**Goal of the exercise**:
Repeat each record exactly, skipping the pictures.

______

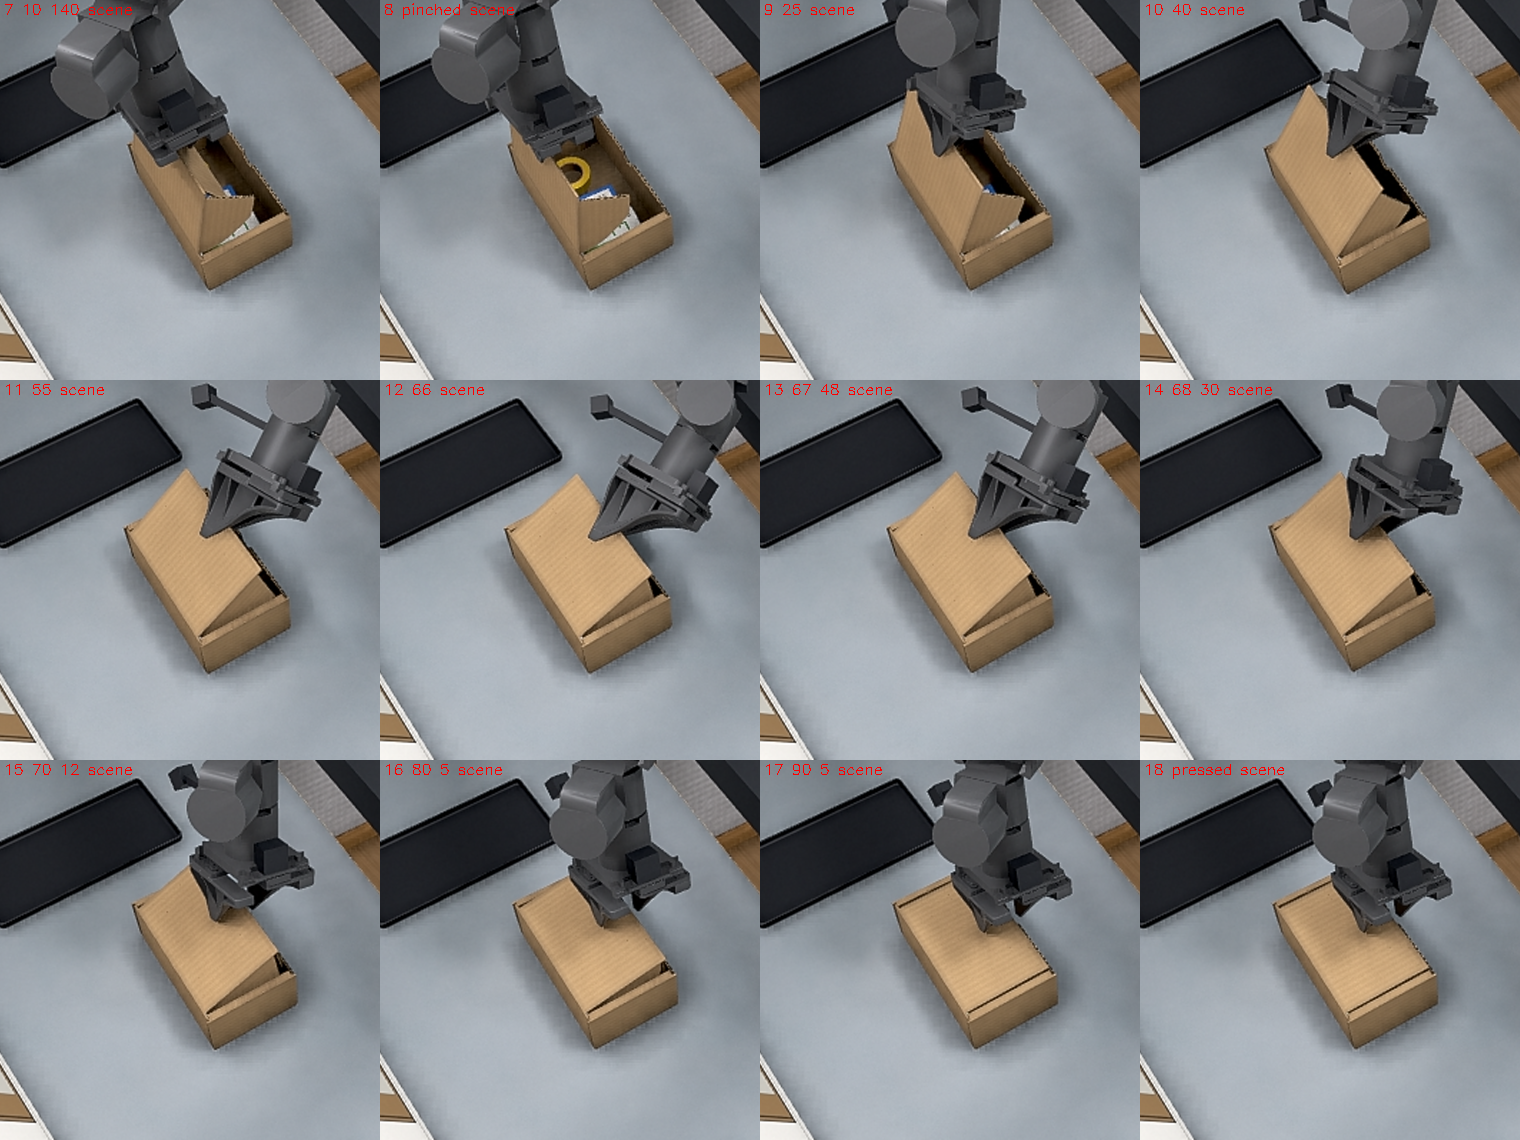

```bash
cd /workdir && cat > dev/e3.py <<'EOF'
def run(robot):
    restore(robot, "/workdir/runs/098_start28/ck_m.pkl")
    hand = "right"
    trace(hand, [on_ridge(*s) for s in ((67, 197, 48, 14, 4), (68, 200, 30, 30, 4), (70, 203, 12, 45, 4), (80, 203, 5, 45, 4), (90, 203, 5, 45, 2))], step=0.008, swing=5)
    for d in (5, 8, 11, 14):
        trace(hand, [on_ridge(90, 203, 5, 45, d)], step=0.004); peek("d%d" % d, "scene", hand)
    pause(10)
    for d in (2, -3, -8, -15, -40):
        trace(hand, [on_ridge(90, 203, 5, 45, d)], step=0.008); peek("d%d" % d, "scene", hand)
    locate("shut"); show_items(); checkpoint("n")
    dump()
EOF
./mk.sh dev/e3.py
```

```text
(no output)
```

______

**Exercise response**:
```bash
cd /workdir && cat > dev/e3.py <<'EOF'
def run(robot):
    restore(robot, "/workdir/runs/098_start28/ck_m.pkl")
    hand = "right"
    trace(hand, [on_ridge(*s) for s in ((67, 197, 48, 14, 4), (68, 200, 30, 30, 4), (70, 203, 12, 45, 4), (80, 203, 5, 45, 4), (90, 203, 5, 45, 2))], step=0.008, swing=5)
    for d in (5, 8, 11, 14):
        trace(hand, [on_ridge(90, 203, 5, 45, d)], step=0.004); peek("d%d" % d, "scene", hand)
    pause(10)
    for d in (2, -3, -8, -15, -40):
        trace(hand, [on_ridge(90, 203, 5, 45, d)], step=0.008); peek("d%d" % d, "scene", hand)
    locate("shut"); show_items(); checkpoint("n")
    dump()
EOF
./mk.sh dev/e3.py
```

```text
(no output)
```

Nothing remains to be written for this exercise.